MOOCs have already undergone rapid development and widespread deployment, however, further improvements to the platform and wider dissemination is possible. This is because contemporary students are generations with a high degree of acceptance of personal information technology (Taipale, 2016). The theory of personal information technology acceptance and related research stems from the technology acceptance model (TAM; Davis, 1985). Scholars continued to expand the scope of research in this area and proposed the theory of planned behavior (TPB; Ajzen, 1991), the model of PC utilization (MPCU; Thompson, Higgins, & Howell, 1991), the motivation model (MM; Davis, Bagozzi, & Warshaw, 1992), the social cognitive theory (SCT; Compeau & Higgins, 1995), the extension of the technology acceptance model (Venkatesh & Davis, 2000), the innovation diffusion theory (Rogers, 2003), the unified theories of acceptance and usage of technology model (UTAUT; Venkatesh, Morris, Davis, & Davis, 2003), the technology acceptance model 3 (Venkatesh & Bela, 2008), and others.
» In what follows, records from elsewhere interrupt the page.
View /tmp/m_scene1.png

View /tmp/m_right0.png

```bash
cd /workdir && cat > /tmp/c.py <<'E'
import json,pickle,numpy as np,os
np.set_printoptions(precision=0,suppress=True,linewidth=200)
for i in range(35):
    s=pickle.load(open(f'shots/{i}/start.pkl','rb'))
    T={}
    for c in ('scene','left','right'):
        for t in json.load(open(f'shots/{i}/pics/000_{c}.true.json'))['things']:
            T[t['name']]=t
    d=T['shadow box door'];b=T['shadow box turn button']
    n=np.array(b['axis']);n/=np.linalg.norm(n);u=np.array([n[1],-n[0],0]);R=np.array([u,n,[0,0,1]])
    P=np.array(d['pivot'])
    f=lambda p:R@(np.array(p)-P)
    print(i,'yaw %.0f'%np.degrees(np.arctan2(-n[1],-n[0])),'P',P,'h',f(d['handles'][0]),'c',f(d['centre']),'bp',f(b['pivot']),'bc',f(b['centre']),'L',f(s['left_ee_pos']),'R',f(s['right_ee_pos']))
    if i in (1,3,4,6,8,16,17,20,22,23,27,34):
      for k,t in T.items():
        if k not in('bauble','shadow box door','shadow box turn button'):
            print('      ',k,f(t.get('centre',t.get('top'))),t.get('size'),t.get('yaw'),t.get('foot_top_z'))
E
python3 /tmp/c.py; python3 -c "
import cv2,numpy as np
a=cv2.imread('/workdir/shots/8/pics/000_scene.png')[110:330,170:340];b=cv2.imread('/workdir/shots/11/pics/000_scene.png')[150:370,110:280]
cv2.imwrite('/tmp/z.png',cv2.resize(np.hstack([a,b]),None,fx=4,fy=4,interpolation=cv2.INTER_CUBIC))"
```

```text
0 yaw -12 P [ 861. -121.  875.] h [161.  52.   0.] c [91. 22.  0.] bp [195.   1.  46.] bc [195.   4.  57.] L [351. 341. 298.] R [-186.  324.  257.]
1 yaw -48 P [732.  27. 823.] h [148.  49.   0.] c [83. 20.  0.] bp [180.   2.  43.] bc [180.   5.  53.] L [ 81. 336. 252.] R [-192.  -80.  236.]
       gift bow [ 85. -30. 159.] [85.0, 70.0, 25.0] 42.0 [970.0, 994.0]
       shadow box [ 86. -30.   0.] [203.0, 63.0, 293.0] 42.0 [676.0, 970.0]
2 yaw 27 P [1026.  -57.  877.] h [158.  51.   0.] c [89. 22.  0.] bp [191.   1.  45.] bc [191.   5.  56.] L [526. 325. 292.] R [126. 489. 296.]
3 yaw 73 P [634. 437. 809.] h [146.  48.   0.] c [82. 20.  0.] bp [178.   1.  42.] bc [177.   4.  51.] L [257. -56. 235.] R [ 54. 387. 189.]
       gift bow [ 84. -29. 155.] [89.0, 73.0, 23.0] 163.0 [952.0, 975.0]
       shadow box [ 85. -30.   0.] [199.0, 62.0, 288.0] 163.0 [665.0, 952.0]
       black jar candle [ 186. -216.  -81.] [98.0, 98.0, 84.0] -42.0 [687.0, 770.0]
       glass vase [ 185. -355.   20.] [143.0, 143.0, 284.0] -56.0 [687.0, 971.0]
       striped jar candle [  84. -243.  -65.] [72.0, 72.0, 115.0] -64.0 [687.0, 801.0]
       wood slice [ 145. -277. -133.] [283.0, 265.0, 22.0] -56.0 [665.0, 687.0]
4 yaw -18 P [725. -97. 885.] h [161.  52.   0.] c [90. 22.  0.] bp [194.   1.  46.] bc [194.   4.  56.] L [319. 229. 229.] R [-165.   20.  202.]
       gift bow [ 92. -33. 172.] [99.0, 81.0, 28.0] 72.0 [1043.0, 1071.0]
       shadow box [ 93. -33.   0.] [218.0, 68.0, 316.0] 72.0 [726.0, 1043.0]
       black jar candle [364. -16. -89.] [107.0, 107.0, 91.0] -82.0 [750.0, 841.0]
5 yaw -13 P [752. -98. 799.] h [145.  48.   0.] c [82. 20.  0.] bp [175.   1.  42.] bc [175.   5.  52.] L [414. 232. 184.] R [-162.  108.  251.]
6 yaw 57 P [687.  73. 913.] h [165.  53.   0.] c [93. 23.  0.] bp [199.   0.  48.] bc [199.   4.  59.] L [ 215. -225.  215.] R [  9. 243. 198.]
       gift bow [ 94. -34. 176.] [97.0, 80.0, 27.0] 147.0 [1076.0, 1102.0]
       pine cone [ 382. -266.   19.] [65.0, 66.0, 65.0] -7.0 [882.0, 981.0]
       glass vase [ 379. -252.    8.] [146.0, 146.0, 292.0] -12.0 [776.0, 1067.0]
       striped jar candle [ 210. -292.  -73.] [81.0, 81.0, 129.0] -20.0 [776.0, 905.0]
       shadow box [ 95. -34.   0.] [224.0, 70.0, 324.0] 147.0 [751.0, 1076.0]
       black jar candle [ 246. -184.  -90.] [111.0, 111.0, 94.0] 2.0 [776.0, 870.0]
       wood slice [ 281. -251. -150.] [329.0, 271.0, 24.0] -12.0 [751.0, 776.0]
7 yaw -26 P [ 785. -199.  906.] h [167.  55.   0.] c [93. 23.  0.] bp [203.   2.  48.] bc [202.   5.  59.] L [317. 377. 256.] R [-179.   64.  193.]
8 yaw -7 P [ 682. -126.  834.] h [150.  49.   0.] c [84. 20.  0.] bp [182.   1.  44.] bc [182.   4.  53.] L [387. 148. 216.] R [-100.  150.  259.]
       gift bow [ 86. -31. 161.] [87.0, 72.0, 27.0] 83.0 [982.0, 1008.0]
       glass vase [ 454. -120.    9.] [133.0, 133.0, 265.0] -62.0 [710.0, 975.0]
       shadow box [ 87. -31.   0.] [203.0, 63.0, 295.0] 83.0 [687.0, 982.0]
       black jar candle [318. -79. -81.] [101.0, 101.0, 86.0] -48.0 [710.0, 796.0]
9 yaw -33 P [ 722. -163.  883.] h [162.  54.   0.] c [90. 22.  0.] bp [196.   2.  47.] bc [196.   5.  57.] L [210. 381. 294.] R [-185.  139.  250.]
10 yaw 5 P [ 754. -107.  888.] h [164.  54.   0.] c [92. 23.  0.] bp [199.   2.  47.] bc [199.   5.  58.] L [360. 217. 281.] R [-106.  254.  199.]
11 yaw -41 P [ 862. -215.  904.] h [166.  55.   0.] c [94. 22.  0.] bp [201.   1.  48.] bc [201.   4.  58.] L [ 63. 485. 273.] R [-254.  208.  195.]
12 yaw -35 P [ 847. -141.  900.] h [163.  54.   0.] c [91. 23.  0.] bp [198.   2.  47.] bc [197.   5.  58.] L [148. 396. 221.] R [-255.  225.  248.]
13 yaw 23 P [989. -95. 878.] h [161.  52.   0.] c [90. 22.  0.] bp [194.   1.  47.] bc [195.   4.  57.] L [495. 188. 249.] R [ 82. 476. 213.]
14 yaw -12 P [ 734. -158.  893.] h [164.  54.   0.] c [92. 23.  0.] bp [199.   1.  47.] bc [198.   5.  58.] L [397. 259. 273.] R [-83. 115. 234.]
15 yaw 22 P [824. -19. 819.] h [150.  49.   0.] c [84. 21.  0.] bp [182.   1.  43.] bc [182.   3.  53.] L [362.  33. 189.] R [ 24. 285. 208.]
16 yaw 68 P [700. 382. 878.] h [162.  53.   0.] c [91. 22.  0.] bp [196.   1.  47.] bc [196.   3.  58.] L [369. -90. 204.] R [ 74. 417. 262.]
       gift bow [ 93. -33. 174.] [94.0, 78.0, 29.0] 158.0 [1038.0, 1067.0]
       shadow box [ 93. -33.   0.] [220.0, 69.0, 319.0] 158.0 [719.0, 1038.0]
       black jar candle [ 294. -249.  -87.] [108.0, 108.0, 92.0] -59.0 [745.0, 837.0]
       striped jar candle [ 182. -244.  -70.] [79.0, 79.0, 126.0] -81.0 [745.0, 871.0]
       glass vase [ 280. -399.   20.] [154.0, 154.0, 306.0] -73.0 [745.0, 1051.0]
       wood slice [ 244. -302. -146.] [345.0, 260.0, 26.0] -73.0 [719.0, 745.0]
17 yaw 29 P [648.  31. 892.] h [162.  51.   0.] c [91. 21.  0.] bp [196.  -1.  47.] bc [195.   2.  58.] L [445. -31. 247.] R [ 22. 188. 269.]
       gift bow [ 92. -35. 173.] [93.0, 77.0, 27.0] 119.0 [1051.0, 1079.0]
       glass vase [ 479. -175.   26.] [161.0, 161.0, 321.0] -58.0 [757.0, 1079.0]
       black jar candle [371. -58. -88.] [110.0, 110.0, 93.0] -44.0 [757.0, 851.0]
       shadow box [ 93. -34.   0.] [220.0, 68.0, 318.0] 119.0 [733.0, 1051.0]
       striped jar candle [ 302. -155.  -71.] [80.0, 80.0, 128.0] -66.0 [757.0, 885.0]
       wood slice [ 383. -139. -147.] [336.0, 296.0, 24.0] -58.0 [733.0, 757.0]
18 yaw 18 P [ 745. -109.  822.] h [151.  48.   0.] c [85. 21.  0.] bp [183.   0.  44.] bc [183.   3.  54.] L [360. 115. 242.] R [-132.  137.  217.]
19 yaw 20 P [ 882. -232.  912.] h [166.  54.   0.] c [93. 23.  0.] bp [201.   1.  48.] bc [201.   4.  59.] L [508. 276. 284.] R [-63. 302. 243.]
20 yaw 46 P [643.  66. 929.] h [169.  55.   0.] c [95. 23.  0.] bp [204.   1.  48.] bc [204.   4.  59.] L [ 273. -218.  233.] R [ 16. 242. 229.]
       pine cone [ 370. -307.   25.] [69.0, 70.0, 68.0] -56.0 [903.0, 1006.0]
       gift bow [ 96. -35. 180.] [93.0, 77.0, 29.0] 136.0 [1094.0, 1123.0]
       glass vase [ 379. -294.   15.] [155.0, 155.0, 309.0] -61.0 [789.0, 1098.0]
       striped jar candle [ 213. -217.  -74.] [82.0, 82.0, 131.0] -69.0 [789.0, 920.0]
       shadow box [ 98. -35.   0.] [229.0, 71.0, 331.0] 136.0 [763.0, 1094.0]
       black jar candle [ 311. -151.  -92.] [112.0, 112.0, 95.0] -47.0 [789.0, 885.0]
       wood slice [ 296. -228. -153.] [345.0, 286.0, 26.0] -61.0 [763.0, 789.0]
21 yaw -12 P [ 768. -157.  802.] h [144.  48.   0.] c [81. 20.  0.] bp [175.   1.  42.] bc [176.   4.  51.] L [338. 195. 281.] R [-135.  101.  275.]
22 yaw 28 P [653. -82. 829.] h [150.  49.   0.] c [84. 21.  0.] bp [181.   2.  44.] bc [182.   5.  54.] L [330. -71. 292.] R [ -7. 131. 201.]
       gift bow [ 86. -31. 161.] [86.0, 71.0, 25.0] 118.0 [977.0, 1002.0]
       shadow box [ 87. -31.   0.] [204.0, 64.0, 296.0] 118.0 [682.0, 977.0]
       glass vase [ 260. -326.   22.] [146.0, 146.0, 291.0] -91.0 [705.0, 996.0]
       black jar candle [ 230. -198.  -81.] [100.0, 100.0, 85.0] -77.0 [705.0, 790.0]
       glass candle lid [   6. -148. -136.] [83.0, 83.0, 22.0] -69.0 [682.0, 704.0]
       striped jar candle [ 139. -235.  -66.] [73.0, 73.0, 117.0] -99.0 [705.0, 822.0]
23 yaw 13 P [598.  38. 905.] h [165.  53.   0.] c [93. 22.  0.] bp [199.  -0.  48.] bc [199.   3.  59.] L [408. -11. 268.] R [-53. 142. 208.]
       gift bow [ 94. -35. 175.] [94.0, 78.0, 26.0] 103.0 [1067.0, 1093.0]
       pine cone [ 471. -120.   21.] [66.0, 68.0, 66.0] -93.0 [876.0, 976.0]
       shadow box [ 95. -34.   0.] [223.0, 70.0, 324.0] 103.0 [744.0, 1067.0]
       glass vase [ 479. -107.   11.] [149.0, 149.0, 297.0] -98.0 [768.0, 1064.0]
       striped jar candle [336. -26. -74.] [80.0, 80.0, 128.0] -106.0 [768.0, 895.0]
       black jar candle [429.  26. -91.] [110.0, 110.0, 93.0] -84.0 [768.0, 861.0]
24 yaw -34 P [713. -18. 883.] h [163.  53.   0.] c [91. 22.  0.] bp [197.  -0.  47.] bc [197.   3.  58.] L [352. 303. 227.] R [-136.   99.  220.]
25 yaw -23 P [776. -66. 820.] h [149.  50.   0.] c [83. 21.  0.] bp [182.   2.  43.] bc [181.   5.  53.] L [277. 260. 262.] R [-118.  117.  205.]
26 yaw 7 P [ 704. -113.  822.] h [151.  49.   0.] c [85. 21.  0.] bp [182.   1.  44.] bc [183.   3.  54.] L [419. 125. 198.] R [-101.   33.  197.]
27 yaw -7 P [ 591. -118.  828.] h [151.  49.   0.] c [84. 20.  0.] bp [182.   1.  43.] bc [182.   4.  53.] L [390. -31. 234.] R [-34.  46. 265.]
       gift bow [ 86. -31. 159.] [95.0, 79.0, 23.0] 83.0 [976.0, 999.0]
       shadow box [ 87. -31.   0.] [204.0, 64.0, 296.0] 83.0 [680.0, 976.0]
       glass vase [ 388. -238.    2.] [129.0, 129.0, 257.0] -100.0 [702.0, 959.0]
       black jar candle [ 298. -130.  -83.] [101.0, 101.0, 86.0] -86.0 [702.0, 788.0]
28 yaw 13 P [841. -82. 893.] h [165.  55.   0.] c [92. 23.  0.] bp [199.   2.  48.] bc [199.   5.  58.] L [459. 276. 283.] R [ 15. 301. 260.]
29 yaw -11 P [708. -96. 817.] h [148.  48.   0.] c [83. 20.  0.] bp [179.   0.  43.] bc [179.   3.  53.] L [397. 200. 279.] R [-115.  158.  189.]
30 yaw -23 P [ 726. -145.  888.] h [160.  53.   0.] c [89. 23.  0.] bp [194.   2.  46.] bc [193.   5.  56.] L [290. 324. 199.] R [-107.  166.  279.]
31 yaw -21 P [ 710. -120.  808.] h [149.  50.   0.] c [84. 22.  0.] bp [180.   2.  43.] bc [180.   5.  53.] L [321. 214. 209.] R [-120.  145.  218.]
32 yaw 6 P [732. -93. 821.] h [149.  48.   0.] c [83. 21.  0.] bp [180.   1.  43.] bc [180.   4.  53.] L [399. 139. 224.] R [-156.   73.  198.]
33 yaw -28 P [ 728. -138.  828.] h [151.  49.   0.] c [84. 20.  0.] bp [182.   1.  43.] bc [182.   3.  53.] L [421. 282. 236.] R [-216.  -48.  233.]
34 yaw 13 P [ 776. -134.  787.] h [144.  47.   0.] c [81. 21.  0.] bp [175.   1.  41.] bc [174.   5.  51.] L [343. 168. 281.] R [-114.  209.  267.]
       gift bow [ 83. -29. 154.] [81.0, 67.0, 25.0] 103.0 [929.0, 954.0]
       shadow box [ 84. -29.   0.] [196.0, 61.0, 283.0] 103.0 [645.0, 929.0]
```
Among these theories, the UTAUT model is a typical and widely used one (Chu, 2013). UTAUT integrates several technology acceptance models and identifies several potential variables: performance expectancy, effort expectancy, social influence, facilitating conditions, age, sex, experience, and four moderating variables. Therefore, the interpret ability of UTAUT model is as high as 70%, which considerably exceeds the 17% to 42% interpretation ability of the previous model (Venkatesh, Thong, & Xu, 2016).
In China, college students’ acceptance of MOOCs is not only an individual behavior of information technology acceptance, but also a social trend. Under the current education system in China, it is difficult for college students to study MOOC because of their heavy loading. But it is a reality that college education in China requires teachers to adopt MOOC as one of the teaching approaches. That’s why many students are forced to be involved in it if they have free time. Thus, the conflict between leisure and learning is evident. This study investigated some factors that influence the MOOC learning intention and behavior of university students from the perspective of technical acceptance.